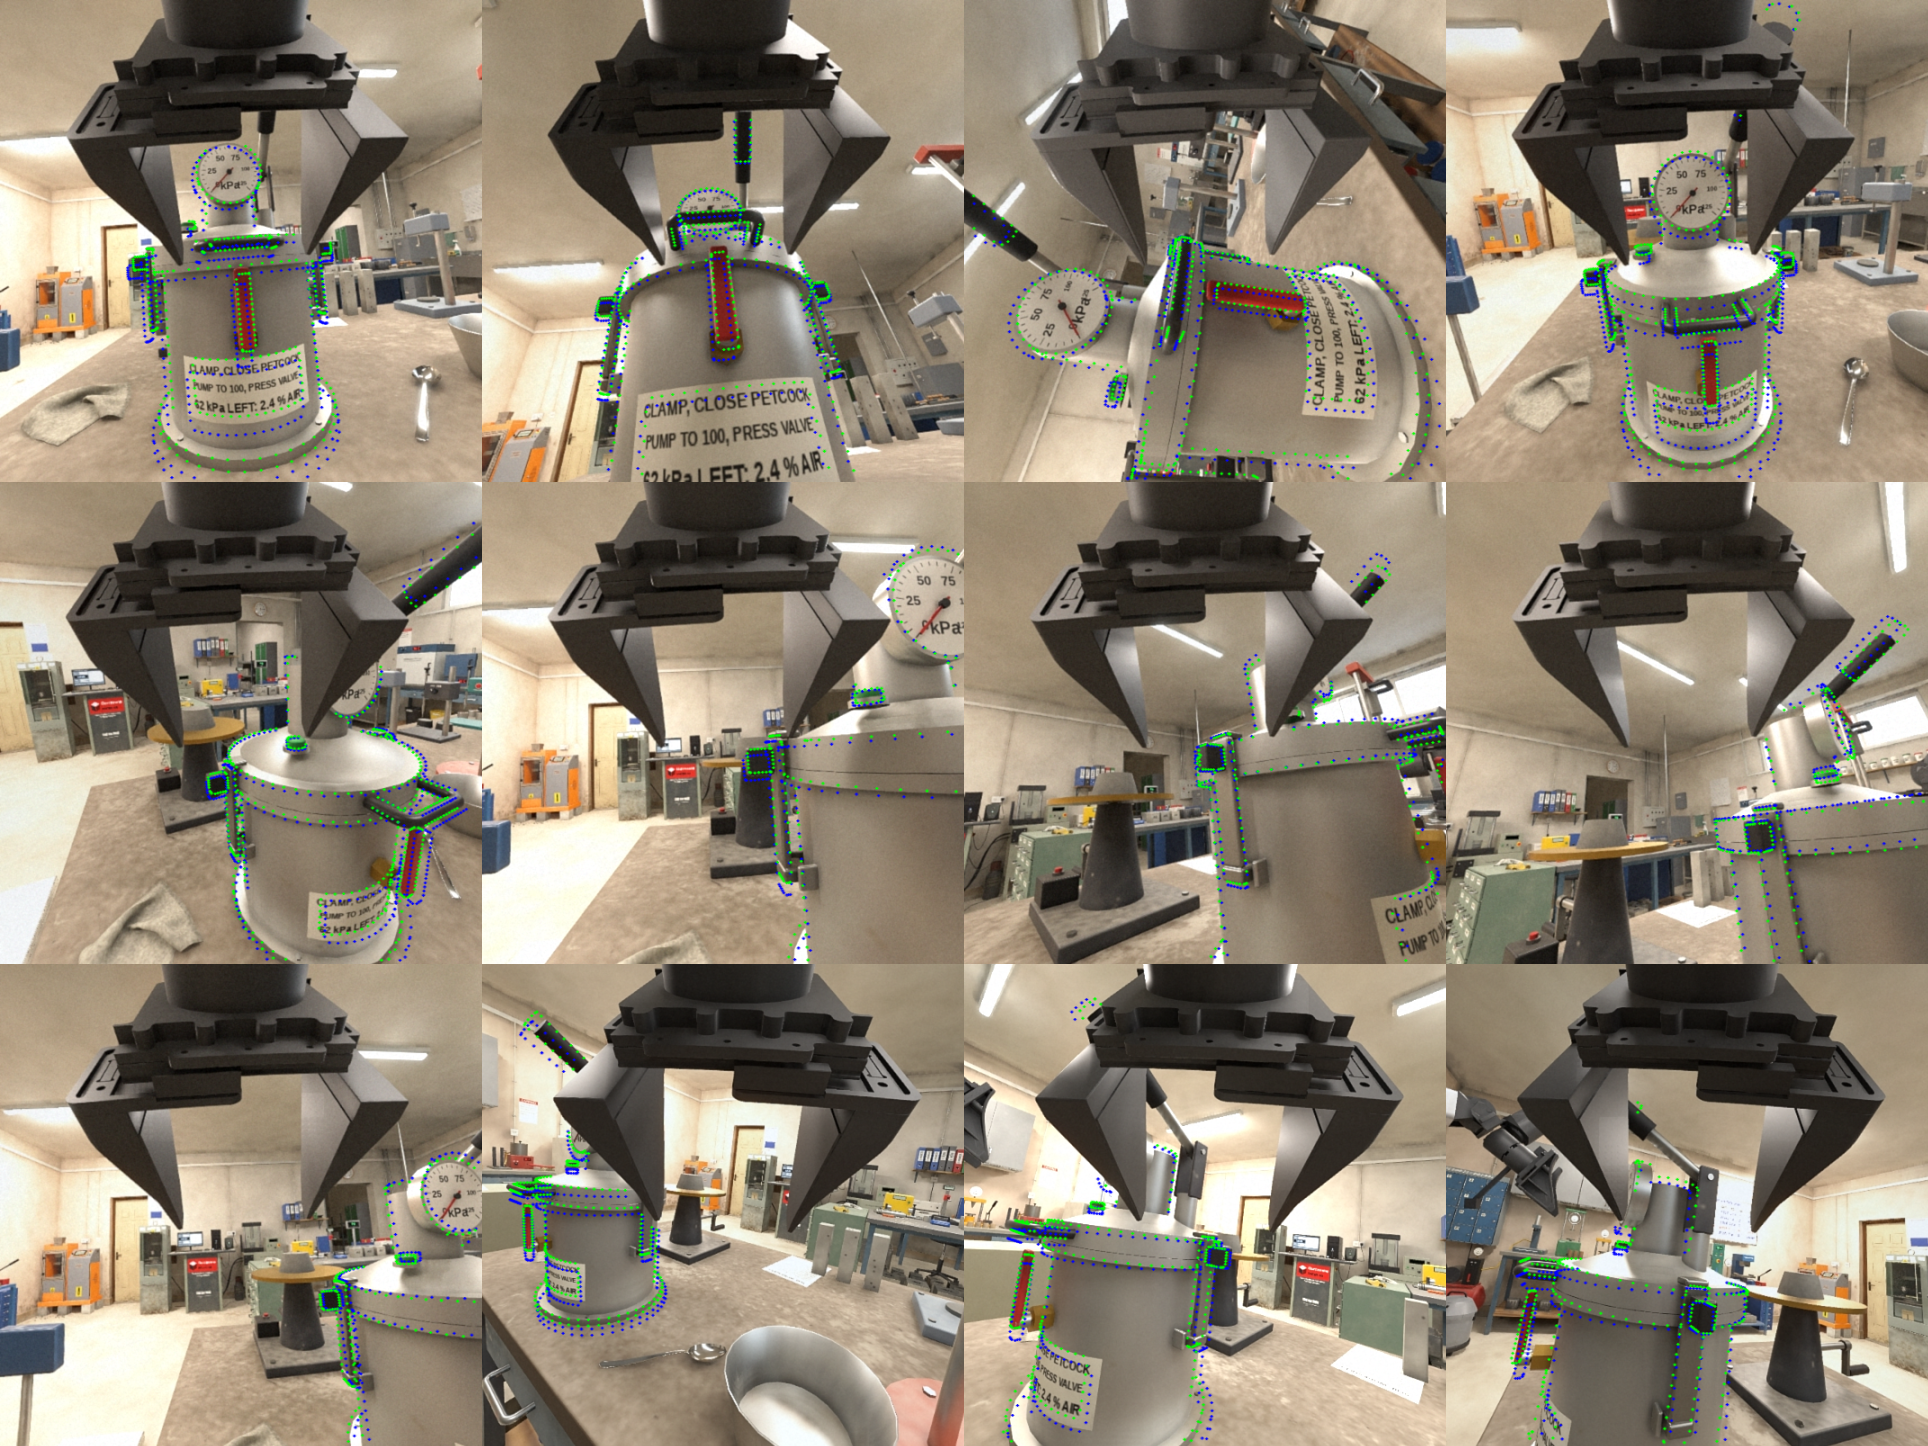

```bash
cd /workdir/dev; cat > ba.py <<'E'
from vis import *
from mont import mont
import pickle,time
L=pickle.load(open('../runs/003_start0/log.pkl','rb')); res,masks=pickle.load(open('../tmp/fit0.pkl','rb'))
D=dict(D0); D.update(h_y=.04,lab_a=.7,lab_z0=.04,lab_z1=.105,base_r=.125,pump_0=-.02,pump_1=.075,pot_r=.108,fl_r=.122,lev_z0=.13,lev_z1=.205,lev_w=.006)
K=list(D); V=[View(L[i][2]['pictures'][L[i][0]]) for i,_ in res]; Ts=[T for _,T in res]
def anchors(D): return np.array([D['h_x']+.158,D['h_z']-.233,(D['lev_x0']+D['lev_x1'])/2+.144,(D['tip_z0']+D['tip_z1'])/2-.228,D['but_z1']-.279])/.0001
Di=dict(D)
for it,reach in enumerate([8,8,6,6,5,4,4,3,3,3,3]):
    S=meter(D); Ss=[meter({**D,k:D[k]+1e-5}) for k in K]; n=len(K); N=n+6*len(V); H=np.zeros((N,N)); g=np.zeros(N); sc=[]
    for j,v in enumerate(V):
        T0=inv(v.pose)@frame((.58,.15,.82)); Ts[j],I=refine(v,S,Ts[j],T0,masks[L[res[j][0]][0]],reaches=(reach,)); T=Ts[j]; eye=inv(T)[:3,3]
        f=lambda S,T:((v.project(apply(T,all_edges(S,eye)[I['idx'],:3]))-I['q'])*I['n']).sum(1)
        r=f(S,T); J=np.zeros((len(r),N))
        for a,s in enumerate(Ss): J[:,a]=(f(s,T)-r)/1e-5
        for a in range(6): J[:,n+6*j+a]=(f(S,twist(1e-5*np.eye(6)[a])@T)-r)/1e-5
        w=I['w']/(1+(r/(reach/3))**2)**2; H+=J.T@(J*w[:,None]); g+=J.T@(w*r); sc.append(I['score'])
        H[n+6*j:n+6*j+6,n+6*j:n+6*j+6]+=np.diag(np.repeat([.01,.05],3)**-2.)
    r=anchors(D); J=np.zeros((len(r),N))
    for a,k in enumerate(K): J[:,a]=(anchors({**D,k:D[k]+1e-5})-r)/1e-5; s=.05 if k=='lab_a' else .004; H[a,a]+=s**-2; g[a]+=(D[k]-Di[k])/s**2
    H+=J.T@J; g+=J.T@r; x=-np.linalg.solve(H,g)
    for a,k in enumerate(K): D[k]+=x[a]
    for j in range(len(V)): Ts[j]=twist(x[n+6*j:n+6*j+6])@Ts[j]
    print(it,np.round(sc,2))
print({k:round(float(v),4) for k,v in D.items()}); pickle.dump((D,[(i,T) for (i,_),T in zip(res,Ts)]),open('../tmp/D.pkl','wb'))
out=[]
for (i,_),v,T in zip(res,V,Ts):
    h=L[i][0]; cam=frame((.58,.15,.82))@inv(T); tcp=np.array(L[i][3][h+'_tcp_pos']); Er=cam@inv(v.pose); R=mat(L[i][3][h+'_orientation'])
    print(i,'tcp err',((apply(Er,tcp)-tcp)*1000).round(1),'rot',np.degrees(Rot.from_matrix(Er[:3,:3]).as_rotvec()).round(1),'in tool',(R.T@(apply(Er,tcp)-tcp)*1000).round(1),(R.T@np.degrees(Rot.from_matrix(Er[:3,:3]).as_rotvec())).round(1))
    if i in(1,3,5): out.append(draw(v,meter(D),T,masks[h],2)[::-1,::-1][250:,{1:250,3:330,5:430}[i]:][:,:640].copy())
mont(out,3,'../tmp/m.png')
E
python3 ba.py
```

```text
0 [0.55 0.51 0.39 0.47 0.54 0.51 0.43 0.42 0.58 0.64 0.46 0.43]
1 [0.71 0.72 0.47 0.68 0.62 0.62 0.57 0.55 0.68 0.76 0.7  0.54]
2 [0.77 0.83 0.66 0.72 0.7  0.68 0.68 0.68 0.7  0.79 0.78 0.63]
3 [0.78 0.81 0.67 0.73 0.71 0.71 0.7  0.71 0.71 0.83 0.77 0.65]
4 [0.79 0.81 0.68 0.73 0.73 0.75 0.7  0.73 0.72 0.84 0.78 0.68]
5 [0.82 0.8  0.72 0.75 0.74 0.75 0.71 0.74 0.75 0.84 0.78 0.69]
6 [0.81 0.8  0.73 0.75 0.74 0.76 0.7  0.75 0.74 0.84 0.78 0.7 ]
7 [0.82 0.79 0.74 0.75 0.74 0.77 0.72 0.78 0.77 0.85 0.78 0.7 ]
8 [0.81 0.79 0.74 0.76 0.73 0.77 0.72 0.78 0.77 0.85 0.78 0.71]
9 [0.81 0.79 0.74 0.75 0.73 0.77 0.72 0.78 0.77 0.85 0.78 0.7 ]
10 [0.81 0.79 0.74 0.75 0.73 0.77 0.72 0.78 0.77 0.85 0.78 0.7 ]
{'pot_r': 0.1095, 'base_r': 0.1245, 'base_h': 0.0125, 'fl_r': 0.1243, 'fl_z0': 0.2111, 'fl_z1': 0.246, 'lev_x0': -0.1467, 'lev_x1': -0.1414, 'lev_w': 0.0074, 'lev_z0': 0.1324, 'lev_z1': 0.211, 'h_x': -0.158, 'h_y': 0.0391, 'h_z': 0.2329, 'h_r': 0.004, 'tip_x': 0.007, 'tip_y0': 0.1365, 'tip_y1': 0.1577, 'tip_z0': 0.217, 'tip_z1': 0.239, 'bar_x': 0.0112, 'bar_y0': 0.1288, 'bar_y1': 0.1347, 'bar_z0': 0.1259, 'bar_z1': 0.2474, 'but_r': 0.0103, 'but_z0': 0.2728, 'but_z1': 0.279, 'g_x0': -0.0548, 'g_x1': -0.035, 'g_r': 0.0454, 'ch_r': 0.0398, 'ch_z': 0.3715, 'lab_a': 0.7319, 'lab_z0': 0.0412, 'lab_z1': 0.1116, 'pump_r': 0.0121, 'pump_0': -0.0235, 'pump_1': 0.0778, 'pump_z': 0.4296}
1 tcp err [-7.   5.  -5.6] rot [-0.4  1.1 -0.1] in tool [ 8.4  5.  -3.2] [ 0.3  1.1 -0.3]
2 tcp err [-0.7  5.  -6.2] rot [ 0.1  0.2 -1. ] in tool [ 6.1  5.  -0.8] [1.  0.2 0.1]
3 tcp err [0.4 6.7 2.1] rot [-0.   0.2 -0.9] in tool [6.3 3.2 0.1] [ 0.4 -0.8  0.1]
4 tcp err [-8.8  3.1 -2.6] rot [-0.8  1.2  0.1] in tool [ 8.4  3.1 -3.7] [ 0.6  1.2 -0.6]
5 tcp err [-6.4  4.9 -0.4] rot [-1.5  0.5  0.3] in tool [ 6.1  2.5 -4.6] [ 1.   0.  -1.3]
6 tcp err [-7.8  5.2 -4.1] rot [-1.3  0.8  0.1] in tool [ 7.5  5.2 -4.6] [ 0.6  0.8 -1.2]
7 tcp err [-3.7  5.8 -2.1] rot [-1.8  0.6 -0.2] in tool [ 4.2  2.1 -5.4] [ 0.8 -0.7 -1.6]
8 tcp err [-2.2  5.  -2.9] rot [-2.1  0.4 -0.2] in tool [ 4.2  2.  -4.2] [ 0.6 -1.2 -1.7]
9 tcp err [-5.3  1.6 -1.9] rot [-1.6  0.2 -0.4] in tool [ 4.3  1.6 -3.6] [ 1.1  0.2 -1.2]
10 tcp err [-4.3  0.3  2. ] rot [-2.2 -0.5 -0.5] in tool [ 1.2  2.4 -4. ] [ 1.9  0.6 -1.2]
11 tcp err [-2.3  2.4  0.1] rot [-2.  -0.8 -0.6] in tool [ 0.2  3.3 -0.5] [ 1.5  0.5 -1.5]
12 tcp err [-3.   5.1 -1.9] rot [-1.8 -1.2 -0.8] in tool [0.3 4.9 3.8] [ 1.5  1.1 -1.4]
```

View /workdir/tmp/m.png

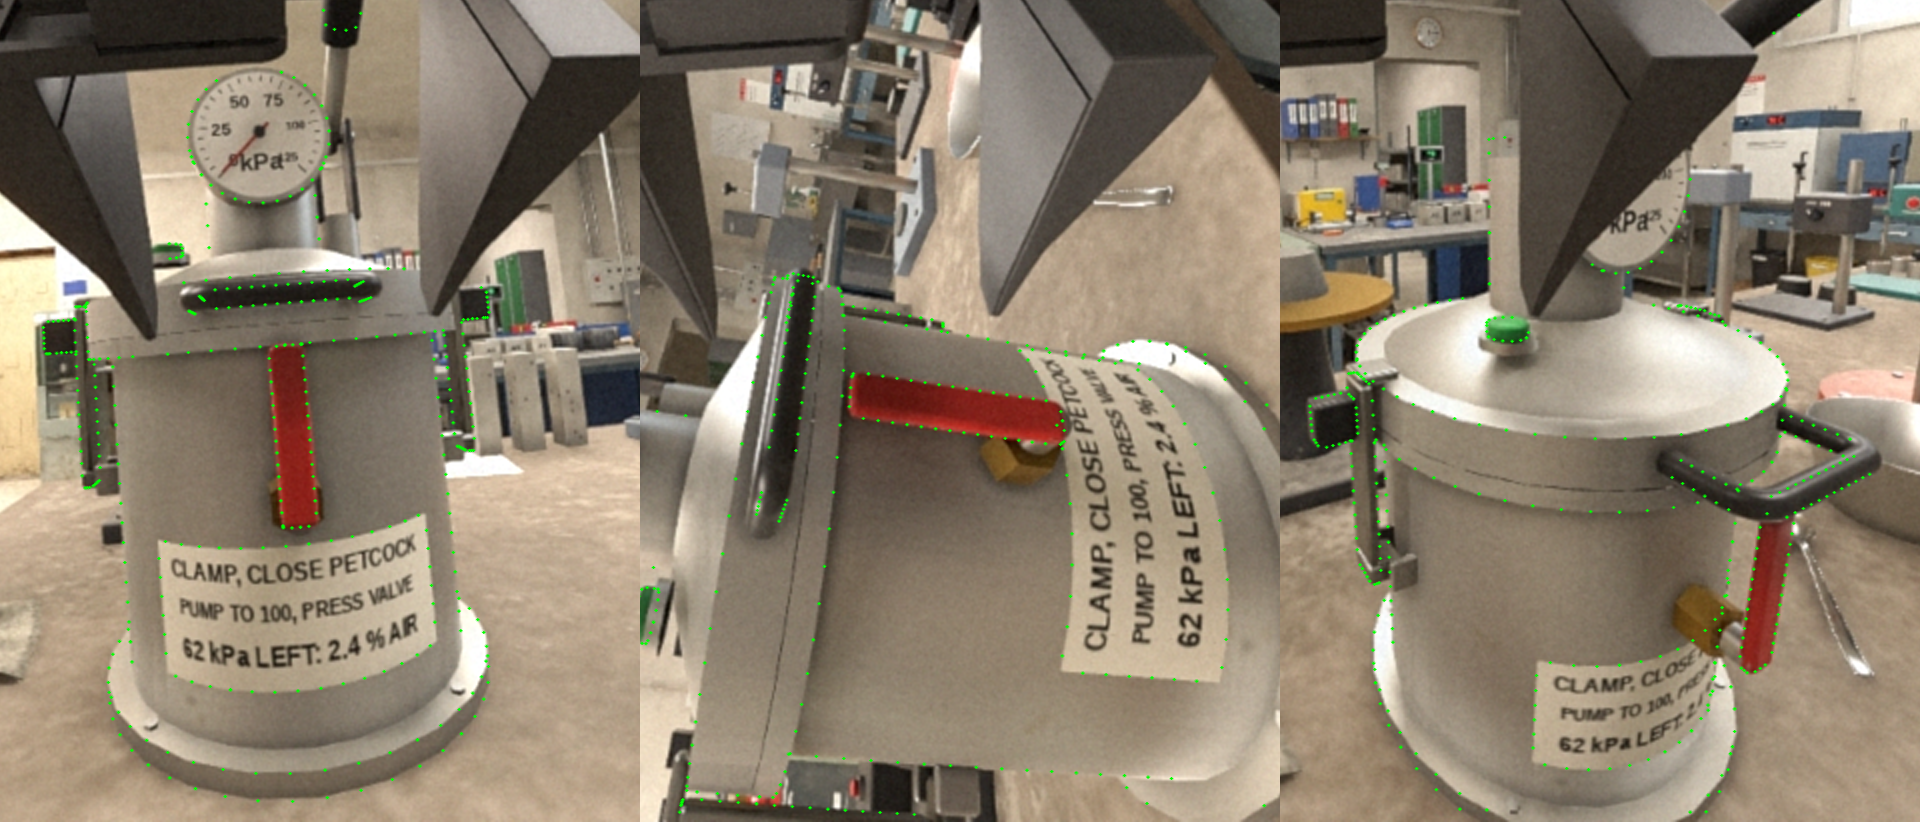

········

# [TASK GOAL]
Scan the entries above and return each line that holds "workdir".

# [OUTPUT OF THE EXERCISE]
cd /workdir/dev; cat > ba.py <<'E'
View /workdir/tmp/m.png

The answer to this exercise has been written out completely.